The United States has responded to the Soviet effort by beginning her own anti-satellite program, based on the principle of destroying the target satellite by collision. The first tests of this American hunter-killer satellite are scheduled for 1980, and an initial operational capability is set for 1982. At the same time, the United States is improving techniques to counter Soviet advances in anti-satellite weaponry. These steps include increasing the protection of sensitive components in satellites, the development of detection and evasion capabilities, and even the use of lasers to destroy enemy interceptors. (Both countries are exploring the use of lasers and charged-particle beams to blind or destroy each other’s satellites.) A third American response is political rather than technical: the proposal first made in March, that negotiations should begin to control the development and deployment of this new category of anti-satellite weaponry, so as to nip this newest “space race” in the bud.

Less advanced, but of equal if not greater potential significance for strategic stability, are R&D efforts in anti-submarine warfare (ASW).
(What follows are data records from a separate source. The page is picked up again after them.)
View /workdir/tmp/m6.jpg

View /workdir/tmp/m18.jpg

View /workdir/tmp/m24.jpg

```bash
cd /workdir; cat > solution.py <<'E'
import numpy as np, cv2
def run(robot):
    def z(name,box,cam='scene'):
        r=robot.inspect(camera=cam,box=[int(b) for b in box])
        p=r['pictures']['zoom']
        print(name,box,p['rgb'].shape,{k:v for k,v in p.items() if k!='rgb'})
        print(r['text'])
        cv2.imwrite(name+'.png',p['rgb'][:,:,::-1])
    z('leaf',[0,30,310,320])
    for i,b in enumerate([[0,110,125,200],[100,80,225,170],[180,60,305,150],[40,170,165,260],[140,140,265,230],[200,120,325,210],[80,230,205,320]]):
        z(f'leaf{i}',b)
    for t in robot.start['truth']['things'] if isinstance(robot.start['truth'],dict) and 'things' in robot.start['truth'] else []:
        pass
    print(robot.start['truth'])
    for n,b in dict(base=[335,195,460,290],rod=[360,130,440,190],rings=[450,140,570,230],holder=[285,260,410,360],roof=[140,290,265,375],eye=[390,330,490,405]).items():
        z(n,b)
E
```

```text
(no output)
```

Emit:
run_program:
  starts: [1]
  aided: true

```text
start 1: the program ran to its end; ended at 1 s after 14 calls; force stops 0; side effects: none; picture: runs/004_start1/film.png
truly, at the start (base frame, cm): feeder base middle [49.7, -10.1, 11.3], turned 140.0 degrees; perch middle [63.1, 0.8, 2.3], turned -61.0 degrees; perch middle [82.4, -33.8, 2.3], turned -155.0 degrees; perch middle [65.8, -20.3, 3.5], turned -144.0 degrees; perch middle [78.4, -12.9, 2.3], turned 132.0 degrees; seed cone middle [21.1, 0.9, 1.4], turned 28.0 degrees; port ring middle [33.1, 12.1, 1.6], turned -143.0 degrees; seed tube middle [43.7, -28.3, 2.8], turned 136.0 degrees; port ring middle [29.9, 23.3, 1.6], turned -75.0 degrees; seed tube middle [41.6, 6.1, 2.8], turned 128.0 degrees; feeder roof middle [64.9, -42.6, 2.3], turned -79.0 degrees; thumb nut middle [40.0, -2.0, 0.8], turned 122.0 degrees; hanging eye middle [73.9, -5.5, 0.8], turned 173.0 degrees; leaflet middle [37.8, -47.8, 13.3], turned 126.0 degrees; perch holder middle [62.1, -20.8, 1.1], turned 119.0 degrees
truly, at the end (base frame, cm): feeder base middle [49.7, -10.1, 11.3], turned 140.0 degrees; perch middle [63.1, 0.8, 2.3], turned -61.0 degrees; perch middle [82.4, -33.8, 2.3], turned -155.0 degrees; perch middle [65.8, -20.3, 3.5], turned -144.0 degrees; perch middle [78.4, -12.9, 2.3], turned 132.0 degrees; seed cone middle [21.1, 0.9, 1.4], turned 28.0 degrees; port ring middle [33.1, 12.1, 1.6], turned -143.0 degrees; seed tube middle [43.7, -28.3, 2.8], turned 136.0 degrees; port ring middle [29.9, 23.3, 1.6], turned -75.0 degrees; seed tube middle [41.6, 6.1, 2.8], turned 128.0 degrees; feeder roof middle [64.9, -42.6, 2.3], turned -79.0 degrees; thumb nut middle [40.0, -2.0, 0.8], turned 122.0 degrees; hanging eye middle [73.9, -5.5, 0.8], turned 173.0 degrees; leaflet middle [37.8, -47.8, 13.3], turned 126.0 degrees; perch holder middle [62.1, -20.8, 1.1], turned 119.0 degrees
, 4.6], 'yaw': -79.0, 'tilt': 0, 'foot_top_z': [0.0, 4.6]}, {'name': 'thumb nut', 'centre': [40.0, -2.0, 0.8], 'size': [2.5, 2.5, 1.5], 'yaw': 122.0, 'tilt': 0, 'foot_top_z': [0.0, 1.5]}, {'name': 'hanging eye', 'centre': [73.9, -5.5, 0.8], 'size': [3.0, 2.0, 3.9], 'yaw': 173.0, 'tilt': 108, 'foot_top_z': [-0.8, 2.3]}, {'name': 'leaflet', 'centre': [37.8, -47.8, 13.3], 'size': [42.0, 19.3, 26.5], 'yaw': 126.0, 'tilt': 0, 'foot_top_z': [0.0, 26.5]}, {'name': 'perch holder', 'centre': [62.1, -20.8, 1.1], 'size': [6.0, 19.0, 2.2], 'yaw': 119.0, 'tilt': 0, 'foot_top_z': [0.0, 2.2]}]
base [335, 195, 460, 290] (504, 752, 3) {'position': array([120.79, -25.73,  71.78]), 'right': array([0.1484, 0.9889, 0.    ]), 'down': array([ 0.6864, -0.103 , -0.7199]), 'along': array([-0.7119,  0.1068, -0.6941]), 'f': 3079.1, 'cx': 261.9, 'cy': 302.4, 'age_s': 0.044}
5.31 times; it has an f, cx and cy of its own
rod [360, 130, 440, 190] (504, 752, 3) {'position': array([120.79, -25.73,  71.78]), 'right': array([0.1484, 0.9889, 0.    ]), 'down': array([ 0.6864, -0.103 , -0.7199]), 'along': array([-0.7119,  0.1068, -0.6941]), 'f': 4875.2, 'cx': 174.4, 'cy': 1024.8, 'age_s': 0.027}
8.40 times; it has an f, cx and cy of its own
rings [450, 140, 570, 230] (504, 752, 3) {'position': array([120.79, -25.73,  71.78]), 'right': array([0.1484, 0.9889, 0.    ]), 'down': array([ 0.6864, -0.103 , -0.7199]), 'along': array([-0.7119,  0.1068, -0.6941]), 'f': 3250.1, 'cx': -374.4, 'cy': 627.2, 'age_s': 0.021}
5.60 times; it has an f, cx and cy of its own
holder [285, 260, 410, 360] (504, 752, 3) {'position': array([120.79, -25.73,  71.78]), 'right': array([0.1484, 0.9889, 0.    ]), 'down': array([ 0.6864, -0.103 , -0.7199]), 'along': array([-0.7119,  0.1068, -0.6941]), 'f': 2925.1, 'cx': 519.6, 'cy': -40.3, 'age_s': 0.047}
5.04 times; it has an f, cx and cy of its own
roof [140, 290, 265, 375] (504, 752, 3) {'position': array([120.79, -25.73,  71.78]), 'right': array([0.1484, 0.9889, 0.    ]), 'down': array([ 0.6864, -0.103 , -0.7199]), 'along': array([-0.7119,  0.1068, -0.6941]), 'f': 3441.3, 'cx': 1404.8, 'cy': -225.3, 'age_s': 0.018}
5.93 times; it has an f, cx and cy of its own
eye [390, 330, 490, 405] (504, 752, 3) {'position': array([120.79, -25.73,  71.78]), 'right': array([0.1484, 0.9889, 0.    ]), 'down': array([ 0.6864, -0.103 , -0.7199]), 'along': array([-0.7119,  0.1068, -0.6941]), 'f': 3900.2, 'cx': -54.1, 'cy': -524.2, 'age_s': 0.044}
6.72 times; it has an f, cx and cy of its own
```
Although no breakthroughs have occurred or seem imminent, the United States continues to make progress in her mostly acoustic ASW program. More speculative and exotic are several Soviet investigations into various “hydrodynamic signatures” (including heat, radiation, gas, magnetic, and wave) made by passing submarines and potentially detectable by satellites, surface ships, and other submarines. These efforts notwithstanding, the basic ASW problems of detection and destruction remain formidable. In addition, the increased range and reduced noise and cross-section of the new generation of American SSBN will increase the problems facing Soviet ASW experts, as will the establishment of new C3 procedures (notably the planned extremely-low-frequency Seafarer system), which will eliminate the need for submarines to reduce speed and approach the surface to communicate.

No single technological breakthrough would be as far-reaching as the development of a viable ballistic missile defense (BMD). The introduction of a comprehensive BMD system would undermine the fundamental “deterrence through mutual vulnerability” concept of contemporary strategic stability. The 1972 ABM Treaty between the Soviet Union and the United States effectively prohibits the deployment of BMD, both of then-existing and future technologies, and is of indefinite duration. But the Treaty does permit continued research and development, and there are indications that Soviet and American R&D programs continue unabated.

The most interesting avenue of research involves generating streams of charged, subatomic particles and directing them with electromagnets at a target. While theoretically such charged-particle-beams could be used to destroy incoming missiles, certain basic problems exist: the earth’s atmosphere is difficult to penetrate, and its magnetic field interferes with guidance. The technology is still primitive, and the allegations of General Keegan and others that the Soviet Union has had considerable success in this field are premature. All the same, the potential development of a BMD system based on charged-particle beams or an alternative technology is a disquieting prospect.